A conversation with Emmy Award winning actor, Richard Schiff, who will be returning to the stage in George Street Playhouse's production of "Underneath The Lintel". Schiff is best known for his work as Toby Ziegler on NBC's acclaimed drama "The West Wing". We caught up with Schiff as he was rehearsing shortly before the Christmas holiday.

This is a return to the stage for you after doing television and movies for a while. What was it about Underneath The Lintel that caught your eye?
Well, I've been offered a few plays recently including a replacement thing on Broadway and couldn't do it for whatever reason. So, I'm asking myself "What the hell am I doing 3,000 miles away from my family about to embark on a solo thing that's daunting and ridiculously scary?"

So, it's a fair question that I keep asking myself, but there's something about this material that's beautiful. And, if you're going to jump off a cliff and you're going to get into a danger zone there better be something worth exploring there for you. I think this play has its moments of beauty and there's obviously something in there you don't always know what. You can't necessarily express it all the time, but there's something that compels you to make a certain choice, which is kind of what the play is about.

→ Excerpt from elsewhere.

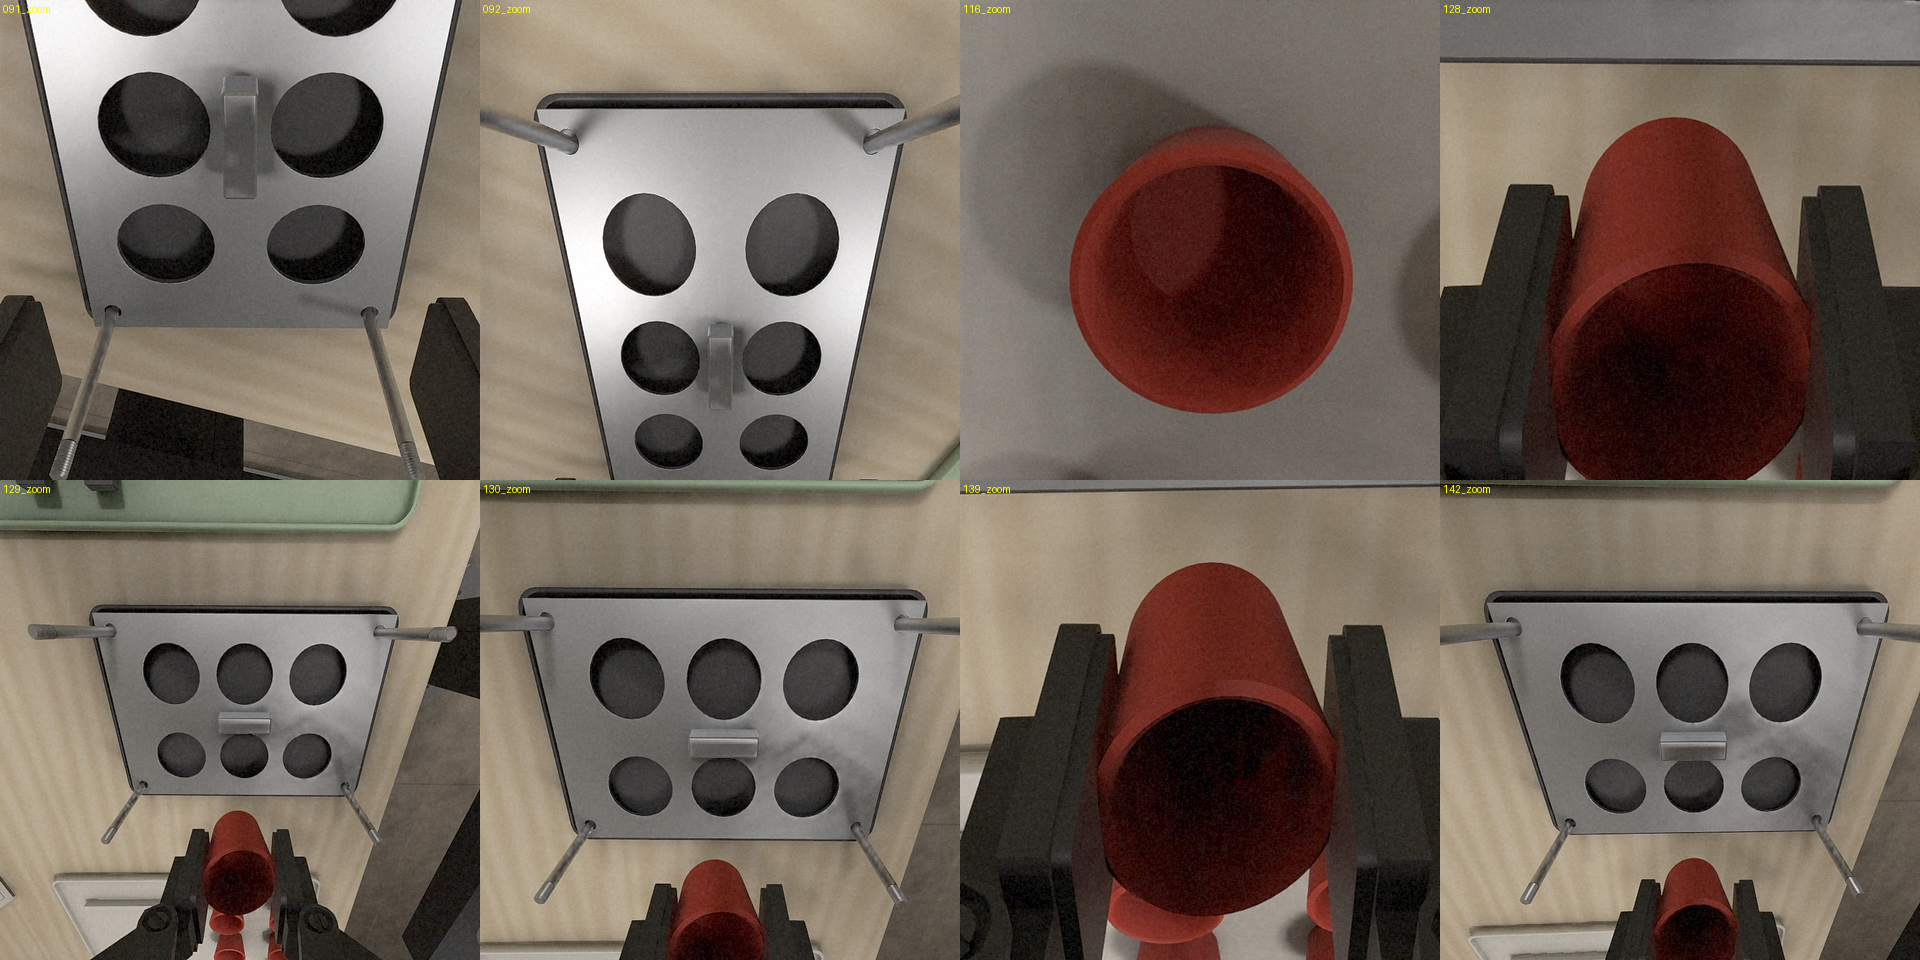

Have you ever done a one-man play before?
No. I've read once years ago when I first started dealing with this acting thing that an actor alone on stage giving a monologue is the stress level of a test pilot during takeoff and landing. Then I ran into a fighter pilot who happens to be an actor now who was working with us on The West Wing in D.C. one day. He was an Air Force guy and we started talking about acting and I told him about that study and he said, "Oh my God, I believe it! I've been in dog fights and I've never been more terrified than the moment I was in front of the camera." So I don't know how true that is, but there's something like jumping out of an airplane about it that is interesting. You ask yourself how would you feel if you walked away from that challenge.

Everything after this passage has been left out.